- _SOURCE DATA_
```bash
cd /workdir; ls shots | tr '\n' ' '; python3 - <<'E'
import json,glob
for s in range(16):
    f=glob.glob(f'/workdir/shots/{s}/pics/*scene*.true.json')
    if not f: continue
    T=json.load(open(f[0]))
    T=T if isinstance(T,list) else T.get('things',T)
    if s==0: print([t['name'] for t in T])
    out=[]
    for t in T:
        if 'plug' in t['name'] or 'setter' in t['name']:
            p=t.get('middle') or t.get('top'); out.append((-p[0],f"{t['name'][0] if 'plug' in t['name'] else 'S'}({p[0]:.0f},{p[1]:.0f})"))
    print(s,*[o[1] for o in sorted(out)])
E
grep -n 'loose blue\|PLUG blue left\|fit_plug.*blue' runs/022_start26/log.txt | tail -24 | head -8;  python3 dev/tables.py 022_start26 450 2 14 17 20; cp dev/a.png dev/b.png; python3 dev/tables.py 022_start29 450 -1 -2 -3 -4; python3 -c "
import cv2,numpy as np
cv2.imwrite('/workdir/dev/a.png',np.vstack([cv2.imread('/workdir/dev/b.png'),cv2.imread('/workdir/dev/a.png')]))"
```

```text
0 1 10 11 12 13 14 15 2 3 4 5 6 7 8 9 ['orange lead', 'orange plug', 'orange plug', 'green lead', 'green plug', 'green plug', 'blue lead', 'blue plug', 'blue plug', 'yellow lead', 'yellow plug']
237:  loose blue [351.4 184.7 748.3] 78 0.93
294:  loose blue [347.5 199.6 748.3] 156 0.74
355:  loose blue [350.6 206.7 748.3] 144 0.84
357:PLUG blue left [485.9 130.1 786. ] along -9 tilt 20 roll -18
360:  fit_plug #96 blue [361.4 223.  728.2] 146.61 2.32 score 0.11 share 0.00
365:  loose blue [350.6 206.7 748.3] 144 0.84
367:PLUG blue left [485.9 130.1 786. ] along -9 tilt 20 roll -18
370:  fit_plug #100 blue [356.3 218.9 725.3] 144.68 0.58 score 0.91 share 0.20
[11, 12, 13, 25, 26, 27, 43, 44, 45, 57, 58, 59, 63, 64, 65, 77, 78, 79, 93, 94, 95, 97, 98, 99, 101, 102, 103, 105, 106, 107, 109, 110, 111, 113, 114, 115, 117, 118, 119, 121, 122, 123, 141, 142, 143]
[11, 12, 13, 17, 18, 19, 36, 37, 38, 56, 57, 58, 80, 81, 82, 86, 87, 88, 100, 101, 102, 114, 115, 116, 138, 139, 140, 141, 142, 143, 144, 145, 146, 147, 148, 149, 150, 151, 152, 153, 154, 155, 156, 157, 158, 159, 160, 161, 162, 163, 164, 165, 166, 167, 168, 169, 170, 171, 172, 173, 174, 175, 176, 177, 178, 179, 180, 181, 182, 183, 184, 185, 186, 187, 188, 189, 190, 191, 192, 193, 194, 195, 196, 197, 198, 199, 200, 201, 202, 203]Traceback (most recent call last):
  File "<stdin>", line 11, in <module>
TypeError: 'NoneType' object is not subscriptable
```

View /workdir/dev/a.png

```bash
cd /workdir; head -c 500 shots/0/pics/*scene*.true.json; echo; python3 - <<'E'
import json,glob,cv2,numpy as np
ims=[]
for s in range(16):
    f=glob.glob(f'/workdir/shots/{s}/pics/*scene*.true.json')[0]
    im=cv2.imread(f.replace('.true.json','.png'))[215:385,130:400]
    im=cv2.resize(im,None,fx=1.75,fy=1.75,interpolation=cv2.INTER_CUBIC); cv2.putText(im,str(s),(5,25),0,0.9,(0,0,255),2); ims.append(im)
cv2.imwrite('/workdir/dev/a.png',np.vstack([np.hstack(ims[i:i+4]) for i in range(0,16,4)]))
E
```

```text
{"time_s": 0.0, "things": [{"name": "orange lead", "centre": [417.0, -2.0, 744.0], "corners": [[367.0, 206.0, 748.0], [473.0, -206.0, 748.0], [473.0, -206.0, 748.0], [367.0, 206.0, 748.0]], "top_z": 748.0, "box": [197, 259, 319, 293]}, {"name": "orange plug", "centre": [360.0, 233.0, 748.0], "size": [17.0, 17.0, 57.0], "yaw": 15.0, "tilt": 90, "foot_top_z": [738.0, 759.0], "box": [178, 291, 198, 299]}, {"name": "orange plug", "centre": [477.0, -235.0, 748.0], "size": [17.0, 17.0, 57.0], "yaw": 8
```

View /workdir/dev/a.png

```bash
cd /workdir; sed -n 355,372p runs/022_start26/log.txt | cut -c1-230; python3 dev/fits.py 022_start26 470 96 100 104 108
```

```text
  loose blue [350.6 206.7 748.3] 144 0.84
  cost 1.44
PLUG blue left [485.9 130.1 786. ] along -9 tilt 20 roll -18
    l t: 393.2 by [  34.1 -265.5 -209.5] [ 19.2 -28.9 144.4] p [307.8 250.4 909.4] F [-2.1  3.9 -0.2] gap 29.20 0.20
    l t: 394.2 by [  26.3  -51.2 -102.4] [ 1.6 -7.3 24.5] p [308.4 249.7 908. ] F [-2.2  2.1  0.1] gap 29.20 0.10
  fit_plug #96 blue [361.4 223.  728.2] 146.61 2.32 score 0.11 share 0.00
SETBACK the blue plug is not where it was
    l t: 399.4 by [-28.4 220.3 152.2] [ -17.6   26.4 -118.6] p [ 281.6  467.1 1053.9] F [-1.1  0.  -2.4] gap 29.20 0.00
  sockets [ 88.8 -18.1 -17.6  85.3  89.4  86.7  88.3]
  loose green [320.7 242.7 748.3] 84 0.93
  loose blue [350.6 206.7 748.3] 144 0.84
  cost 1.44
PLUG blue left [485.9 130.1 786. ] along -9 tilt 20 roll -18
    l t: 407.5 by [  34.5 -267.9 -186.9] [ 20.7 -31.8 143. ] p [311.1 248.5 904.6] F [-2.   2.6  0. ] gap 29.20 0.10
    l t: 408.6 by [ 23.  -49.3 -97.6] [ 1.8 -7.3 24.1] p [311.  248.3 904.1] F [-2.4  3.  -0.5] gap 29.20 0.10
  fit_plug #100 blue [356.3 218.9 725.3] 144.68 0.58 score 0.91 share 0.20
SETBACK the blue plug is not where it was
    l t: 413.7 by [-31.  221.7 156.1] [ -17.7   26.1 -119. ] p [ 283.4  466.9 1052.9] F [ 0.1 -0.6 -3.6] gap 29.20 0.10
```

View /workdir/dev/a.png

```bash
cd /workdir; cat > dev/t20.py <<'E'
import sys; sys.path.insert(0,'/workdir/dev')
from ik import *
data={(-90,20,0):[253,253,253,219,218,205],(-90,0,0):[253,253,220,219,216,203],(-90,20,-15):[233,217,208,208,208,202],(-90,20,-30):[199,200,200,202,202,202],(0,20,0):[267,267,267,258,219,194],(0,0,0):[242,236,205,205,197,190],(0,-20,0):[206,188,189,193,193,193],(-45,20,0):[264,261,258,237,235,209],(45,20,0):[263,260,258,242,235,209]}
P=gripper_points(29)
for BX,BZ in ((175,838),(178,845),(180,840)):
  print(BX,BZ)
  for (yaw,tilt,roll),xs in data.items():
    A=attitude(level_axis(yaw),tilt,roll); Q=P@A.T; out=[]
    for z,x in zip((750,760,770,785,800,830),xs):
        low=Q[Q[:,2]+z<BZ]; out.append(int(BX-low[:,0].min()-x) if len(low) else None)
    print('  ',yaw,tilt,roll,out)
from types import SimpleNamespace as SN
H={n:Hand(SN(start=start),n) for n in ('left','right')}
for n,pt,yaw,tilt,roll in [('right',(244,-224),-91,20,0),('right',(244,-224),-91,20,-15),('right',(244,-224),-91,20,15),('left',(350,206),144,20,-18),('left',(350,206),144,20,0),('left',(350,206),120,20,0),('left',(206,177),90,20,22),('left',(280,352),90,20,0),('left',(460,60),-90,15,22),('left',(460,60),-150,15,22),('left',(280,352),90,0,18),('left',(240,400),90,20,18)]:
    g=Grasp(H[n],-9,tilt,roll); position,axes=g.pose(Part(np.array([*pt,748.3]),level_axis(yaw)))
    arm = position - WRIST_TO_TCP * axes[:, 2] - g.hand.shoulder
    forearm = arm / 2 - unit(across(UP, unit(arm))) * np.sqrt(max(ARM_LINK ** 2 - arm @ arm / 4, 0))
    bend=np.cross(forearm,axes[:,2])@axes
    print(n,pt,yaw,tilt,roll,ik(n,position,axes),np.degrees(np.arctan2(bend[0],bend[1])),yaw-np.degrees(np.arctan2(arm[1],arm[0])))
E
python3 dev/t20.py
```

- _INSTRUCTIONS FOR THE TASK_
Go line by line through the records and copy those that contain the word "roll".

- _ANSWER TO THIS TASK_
357:PLUG blue left [485.9 130.1 786. ] along -9 tilt 20 roll -18
367:PLUG blue left [485.9 130.1 786. ] along -9 tilt 20 roll -18
PLUG blue left [485.9 130.1 786. ] along -9 tilt 20 roll -18
PLUG blue left [485.9 130.1 786. ] along -9 tilt 20 roll -18
  for (yaw,tilt,roll),xs in data.items():
    A=attitude(level_axis(yaw),tilt,roll); Q=P@A.T; out=[]
    print('  ',yaw,tilt,roll,out)
for n,pt,yaw,tilt,roll in [('right',(244,-224),-91,20,0),('right',(244,-224),-91,20,-15),('right',(244,-224),-91,20,15),('left',(350,206),144,20,-18),('left',(350,206),144,20,0),('left',(350,206),120,20,0),('left',(206,177),90,20,22),('left',(280,352),90,20,0),('left',(460,60),-90,15,22),('left',(460,60),-150,15,22),('left',(280,352),90,0,18),('left',(240,400),90,20,18)]:
    g=Grasp(H[n],-9,tilt,roll); position,axes=g.pose(Part(np.array([*pt,748.3]),level_axis(yaw)))
    print(n,pt,yaw,tilt,roll,ik(n,position,axes),np.degrees(np.arctan2(bend[0],bend[1])),yaw-np.degrees(np.arctan2(arm[1],arm[0])))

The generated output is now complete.